On ne peut qu’admirer la musicalité et la justesse de ton du jeu de Guillermo Guillén. Dans les cantes libres (Granaína y Media ; Tarantas accompagnées "por Minera"), comme dans les Peteneras (version originale de la cantaora, avec une belle coda en duo : voix et trémolo) et la Soleá, il obtient par le parfait calibrage de ses falsetas et la précision de son accompagnement (non seulement pour l’ harmonie, mais surtout pour la durée et le phrasé de ses réponses) des effets de "fondu - enchaîné" qui donnent aux suites de cantes une remarquable unité. La performance est particulièrement appréciable dans les cantes libres, pour lesquels l’ absence de pulsation régulière rend l’ exercice particulièrement ardu. Combien de patientes répétitions pour obtenir un résultat aussi fluide et apparemment naturel ?

On ne s’ étonnera donc pas que les cantes festeros soient conçus de manière globale comme des pièces unitaires, avec exposition, développement, intermède et coda : Alegrías, sur une musique de José María Rodríguez (beau duo de guitare de Joaquín Brito et Guillermo Guillén) ; Copla por Bulería ; Tangos (musique de Rocío Márquez).

Les palmas et nudillos de Marcos Jímenez et Juan Aguirre, et les percussions de Jorge Pérez adoptent avec subtilité le même ton intimiste.

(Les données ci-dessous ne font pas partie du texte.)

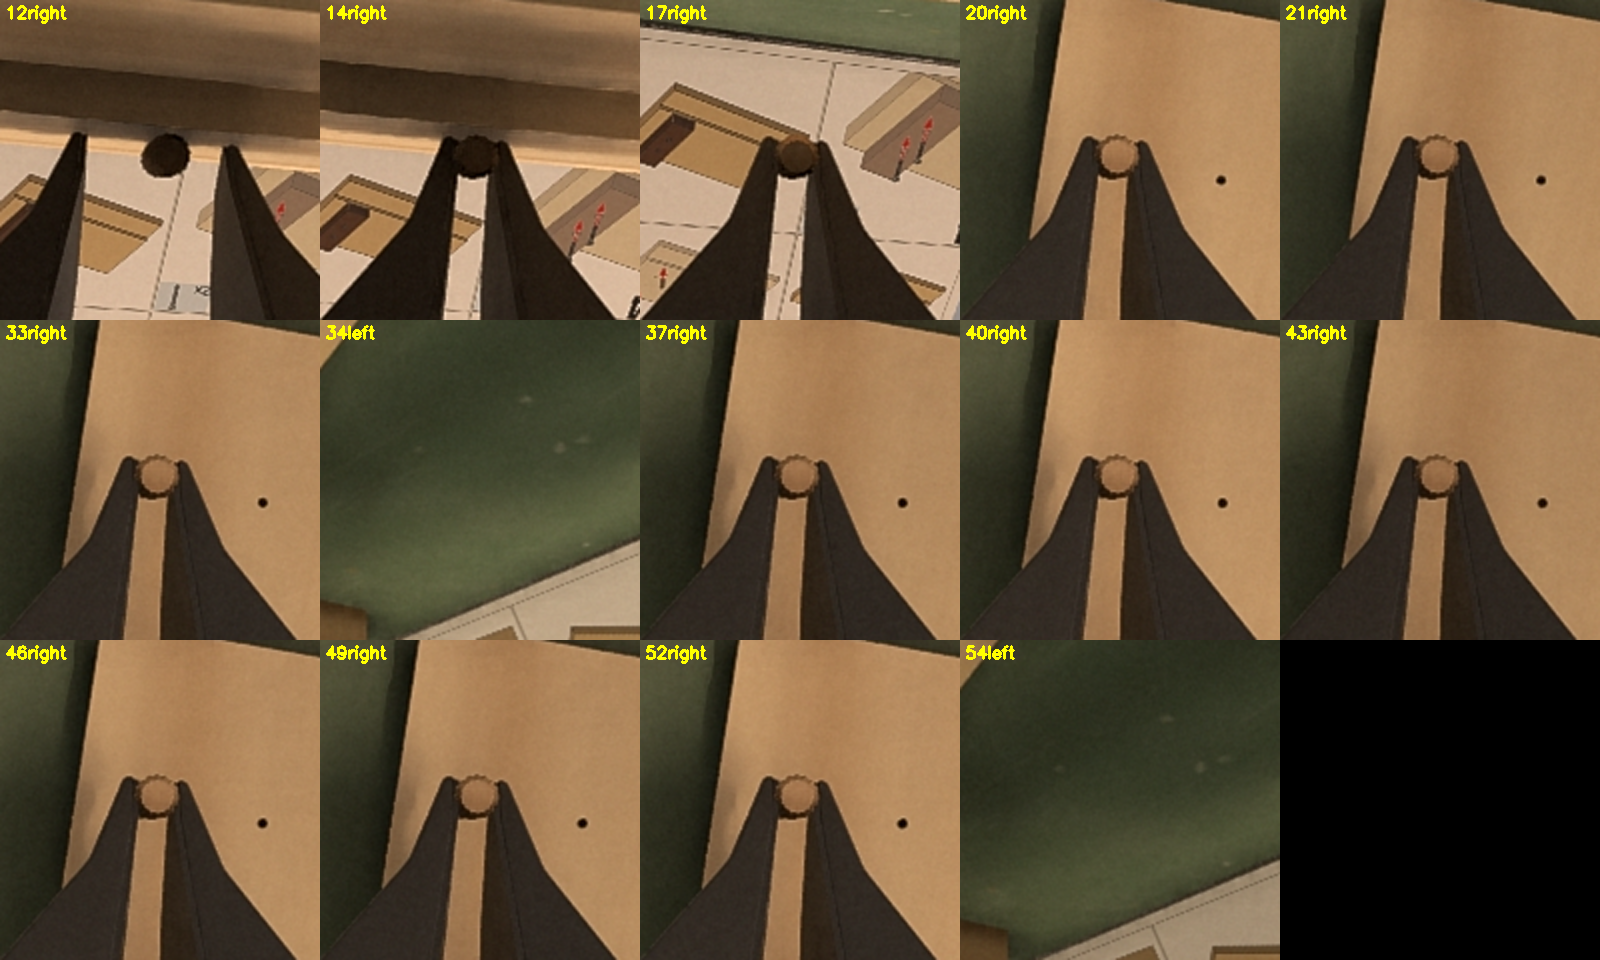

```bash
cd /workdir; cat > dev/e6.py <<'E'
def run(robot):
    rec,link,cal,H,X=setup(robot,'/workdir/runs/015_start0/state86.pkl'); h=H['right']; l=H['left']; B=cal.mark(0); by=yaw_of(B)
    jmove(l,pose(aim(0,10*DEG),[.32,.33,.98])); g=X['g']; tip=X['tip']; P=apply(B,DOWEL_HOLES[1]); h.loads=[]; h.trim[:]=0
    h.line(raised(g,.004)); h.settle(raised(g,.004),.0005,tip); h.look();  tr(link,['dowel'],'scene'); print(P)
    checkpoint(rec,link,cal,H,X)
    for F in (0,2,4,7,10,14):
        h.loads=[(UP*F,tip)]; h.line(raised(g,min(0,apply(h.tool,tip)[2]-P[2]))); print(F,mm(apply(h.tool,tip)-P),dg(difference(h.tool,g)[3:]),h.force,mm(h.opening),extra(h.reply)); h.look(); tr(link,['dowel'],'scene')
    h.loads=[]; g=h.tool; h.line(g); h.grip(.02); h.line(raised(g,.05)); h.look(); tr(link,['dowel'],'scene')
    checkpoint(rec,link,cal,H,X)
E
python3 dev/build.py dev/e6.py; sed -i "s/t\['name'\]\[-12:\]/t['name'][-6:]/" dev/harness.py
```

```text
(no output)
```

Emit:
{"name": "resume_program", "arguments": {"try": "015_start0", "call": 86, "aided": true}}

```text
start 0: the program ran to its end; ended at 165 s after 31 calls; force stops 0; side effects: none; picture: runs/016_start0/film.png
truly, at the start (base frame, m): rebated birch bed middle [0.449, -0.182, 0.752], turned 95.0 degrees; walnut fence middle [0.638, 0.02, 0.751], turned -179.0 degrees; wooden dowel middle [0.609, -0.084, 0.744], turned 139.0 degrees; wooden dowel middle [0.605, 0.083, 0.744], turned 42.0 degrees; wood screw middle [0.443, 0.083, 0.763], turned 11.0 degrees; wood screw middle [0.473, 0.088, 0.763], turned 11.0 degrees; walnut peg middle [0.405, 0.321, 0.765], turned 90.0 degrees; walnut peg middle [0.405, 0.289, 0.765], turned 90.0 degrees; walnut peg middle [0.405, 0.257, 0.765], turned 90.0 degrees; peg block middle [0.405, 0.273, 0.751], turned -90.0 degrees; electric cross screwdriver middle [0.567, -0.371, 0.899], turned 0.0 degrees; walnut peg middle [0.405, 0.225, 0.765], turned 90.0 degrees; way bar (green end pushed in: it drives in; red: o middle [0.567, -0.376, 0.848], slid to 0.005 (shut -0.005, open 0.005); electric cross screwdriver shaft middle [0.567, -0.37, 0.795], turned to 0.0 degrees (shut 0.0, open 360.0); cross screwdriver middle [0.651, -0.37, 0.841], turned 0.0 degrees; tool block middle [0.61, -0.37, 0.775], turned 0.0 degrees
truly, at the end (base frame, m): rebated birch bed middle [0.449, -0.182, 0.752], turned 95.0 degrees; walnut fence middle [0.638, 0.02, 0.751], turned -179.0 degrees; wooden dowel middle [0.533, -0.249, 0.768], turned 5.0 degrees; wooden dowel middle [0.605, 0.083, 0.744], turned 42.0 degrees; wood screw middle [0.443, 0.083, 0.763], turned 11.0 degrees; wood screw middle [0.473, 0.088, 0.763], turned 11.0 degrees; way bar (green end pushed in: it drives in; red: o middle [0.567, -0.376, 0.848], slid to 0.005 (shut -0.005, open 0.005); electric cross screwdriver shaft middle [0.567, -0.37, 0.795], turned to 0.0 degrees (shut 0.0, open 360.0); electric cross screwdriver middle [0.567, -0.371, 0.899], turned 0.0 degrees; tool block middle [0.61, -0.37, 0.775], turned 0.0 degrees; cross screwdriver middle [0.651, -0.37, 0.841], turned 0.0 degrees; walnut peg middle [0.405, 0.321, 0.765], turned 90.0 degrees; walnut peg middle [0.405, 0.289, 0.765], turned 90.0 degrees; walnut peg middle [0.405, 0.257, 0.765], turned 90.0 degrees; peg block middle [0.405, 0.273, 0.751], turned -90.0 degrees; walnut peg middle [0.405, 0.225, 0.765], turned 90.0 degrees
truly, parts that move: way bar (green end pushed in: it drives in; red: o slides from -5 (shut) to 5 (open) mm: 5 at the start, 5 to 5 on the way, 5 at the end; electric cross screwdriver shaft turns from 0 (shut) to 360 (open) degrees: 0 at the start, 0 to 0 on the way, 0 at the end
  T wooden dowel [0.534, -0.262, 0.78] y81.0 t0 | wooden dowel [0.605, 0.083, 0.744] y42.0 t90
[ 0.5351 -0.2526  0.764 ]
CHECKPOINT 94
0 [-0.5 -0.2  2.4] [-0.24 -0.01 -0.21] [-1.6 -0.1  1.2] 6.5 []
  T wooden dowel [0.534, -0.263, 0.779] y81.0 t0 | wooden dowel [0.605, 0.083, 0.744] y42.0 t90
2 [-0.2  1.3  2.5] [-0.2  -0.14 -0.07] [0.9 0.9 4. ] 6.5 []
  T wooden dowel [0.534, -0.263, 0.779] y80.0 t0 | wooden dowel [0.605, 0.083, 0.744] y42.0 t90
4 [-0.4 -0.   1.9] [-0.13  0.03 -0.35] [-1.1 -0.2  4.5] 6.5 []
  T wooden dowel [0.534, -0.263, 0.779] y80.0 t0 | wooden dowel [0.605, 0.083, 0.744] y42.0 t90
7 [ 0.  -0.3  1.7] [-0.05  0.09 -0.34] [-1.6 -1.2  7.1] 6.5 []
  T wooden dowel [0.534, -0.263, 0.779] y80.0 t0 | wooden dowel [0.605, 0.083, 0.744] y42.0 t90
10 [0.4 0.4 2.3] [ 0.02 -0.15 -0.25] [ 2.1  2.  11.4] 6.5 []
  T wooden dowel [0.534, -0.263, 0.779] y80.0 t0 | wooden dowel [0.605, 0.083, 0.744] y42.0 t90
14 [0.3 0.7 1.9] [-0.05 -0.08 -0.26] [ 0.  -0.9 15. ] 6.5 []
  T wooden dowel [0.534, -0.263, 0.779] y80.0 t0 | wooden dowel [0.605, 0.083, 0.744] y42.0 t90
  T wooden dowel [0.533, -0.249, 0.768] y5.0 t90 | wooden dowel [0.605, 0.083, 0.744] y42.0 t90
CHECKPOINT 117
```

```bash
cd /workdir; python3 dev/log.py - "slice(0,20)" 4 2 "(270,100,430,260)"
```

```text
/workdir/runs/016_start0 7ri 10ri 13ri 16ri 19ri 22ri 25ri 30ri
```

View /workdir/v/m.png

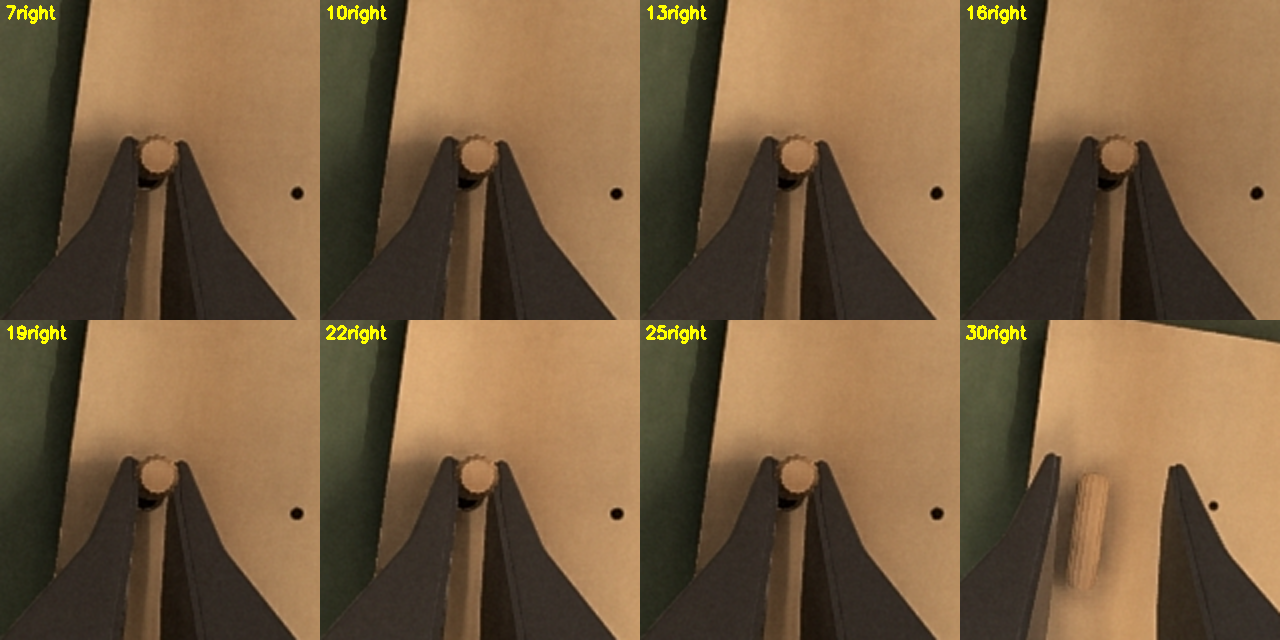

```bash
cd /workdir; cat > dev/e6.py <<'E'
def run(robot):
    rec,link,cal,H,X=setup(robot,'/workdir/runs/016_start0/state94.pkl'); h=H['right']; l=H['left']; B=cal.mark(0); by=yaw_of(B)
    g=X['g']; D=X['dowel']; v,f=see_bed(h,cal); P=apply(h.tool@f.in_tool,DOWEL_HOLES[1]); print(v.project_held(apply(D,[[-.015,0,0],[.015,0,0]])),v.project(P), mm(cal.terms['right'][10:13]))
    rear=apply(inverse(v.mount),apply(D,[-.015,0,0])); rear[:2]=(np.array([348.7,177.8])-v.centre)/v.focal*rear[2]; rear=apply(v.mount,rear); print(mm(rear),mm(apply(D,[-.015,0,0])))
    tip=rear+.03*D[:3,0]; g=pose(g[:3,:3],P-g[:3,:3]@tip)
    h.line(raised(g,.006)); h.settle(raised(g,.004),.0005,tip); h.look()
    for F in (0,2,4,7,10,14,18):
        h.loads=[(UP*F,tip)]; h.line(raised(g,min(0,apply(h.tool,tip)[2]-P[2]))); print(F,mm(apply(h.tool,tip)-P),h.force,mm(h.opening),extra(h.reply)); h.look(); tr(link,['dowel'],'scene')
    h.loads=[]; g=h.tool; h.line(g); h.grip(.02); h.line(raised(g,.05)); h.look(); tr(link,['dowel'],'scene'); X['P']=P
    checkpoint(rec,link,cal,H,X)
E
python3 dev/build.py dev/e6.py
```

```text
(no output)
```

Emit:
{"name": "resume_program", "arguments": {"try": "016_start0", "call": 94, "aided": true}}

Elles assurent seules, l’accompagnement de la Serrana de Rengel, chantée a capella par Rocío, et conclue comme dans les années 1920 – 1930 par un cante "abandolao" (Jabegote). La transition vers le rythme "abandolao" est là encore effectuée sans rupture sur la vocalise conclusive de la Serrana, par l’ entrée de la guitare de Guillermo qui nous gratifie au passage d’ une falseta pleine de swing.

Le programme est heureusement complété par une chanson de Rocío Márquez de ton "mozarabe" (et donc : laúd et percussions orientales – respectivement Emilio Villalba et Sergio Mora), sur un poème de Jorge Manrique, et par des Fandangos de Huelva, composées et accompagnées avec son feeling coutumier dans ce répertoire par José María de Lepe.

Nous avons déjà eu souvent l’ occasion d’ écrire tout le bien que nous pensions du cante de Rocío Márquez. Nous sommes sûrs qu’ elle nous pardonnera d’ avoir pour une fois plus longuement parlé de ses musiciens, qui le méritent amplement.